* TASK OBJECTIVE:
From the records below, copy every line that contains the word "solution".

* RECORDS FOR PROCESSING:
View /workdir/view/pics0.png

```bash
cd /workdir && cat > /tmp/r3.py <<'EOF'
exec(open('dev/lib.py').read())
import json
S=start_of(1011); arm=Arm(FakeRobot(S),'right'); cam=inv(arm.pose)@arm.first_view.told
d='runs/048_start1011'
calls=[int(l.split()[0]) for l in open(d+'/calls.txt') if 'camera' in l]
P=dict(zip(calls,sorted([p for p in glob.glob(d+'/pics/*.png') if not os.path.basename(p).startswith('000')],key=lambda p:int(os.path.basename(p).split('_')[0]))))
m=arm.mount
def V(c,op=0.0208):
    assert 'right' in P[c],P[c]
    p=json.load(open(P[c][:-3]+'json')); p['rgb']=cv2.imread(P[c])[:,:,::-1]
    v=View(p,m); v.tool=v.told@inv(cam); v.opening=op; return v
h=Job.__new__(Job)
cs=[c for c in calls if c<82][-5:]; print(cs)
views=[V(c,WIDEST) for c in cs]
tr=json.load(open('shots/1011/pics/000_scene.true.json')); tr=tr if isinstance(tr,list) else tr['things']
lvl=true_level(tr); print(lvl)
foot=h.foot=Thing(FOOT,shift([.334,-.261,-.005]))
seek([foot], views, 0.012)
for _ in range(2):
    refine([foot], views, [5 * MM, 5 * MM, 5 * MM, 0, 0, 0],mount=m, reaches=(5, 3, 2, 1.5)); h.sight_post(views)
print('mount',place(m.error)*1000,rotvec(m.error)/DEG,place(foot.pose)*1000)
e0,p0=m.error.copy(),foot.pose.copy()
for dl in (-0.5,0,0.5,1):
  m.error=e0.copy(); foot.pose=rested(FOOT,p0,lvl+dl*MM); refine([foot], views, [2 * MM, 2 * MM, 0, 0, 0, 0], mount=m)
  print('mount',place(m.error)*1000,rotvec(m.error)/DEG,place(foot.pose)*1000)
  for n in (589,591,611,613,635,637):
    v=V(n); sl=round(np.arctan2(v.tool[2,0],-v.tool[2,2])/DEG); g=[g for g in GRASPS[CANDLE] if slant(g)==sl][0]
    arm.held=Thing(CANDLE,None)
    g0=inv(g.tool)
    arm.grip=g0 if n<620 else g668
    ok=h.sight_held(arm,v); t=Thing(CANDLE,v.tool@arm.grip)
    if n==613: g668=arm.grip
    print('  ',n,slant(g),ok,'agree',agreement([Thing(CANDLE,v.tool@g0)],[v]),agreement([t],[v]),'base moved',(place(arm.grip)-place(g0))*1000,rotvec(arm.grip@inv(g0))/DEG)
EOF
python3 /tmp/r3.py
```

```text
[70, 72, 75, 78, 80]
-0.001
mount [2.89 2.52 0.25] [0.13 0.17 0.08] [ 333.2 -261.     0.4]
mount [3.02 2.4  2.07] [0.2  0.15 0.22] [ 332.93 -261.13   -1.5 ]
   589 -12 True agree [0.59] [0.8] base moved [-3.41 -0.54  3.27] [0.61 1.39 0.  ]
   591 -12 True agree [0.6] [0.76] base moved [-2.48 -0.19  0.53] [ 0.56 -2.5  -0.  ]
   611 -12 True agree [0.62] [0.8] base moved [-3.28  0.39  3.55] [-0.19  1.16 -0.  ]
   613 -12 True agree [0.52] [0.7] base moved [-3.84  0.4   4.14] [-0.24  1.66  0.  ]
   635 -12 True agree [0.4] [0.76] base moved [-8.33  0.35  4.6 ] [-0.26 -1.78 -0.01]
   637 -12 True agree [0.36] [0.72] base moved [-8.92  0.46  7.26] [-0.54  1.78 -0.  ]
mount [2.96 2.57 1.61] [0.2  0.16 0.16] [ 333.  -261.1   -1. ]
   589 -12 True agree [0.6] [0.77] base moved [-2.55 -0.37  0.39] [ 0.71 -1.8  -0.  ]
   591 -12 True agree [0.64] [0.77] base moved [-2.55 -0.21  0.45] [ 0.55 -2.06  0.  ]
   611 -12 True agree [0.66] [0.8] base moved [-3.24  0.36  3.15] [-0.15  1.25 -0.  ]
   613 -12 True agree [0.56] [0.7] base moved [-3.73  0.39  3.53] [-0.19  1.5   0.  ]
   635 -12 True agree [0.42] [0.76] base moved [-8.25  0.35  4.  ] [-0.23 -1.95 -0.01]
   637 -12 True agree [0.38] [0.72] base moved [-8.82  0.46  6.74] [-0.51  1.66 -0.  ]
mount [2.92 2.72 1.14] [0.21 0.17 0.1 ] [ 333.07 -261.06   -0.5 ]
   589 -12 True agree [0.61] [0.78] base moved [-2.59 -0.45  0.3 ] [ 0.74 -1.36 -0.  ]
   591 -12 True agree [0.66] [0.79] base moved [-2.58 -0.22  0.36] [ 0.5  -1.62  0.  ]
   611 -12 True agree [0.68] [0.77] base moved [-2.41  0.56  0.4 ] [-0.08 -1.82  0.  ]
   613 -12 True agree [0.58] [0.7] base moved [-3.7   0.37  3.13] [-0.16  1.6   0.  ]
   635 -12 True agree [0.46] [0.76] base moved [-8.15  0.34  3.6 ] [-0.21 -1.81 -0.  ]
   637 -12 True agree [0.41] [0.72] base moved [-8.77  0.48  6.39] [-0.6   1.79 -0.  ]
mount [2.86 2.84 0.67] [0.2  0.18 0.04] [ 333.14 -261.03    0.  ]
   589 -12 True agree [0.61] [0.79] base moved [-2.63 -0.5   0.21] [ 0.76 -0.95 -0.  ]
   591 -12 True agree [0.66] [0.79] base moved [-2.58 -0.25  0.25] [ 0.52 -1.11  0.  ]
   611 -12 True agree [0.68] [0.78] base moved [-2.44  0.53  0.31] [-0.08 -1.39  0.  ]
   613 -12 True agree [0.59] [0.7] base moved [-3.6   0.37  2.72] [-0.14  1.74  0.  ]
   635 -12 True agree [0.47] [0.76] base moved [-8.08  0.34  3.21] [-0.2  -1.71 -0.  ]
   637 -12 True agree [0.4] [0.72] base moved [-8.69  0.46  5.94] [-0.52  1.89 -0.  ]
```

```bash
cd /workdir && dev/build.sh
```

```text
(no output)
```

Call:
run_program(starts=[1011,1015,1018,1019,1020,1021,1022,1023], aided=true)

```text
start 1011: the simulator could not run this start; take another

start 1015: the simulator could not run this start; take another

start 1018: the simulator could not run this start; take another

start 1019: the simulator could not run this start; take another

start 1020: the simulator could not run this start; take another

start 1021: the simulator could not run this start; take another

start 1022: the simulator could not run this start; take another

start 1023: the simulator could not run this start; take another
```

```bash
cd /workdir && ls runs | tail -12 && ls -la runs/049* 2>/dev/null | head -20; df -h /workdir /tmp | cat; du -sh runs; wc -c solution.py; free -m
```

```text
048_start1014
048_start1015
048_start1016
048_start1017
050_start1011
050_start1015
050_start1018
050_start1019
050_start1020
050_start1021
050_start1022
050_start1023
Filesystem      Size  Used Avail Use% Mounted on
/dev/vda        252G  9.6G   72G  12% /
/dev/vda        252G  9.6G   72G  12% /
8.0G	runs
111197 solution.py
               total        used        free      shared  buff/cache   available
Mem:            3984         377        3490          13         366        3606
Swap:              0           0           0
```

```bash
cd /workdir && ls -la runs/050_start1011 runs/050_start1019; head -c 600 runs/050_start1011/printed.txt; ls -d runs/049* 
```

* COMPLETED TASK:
cd /workdir && ls runs | tail -12 && ls -la runs/049* 2>/dev/null | head -20; df -h /workdir /tmp | cat; du -sh runs; wc -c solution.py; free -m
111197 solution.py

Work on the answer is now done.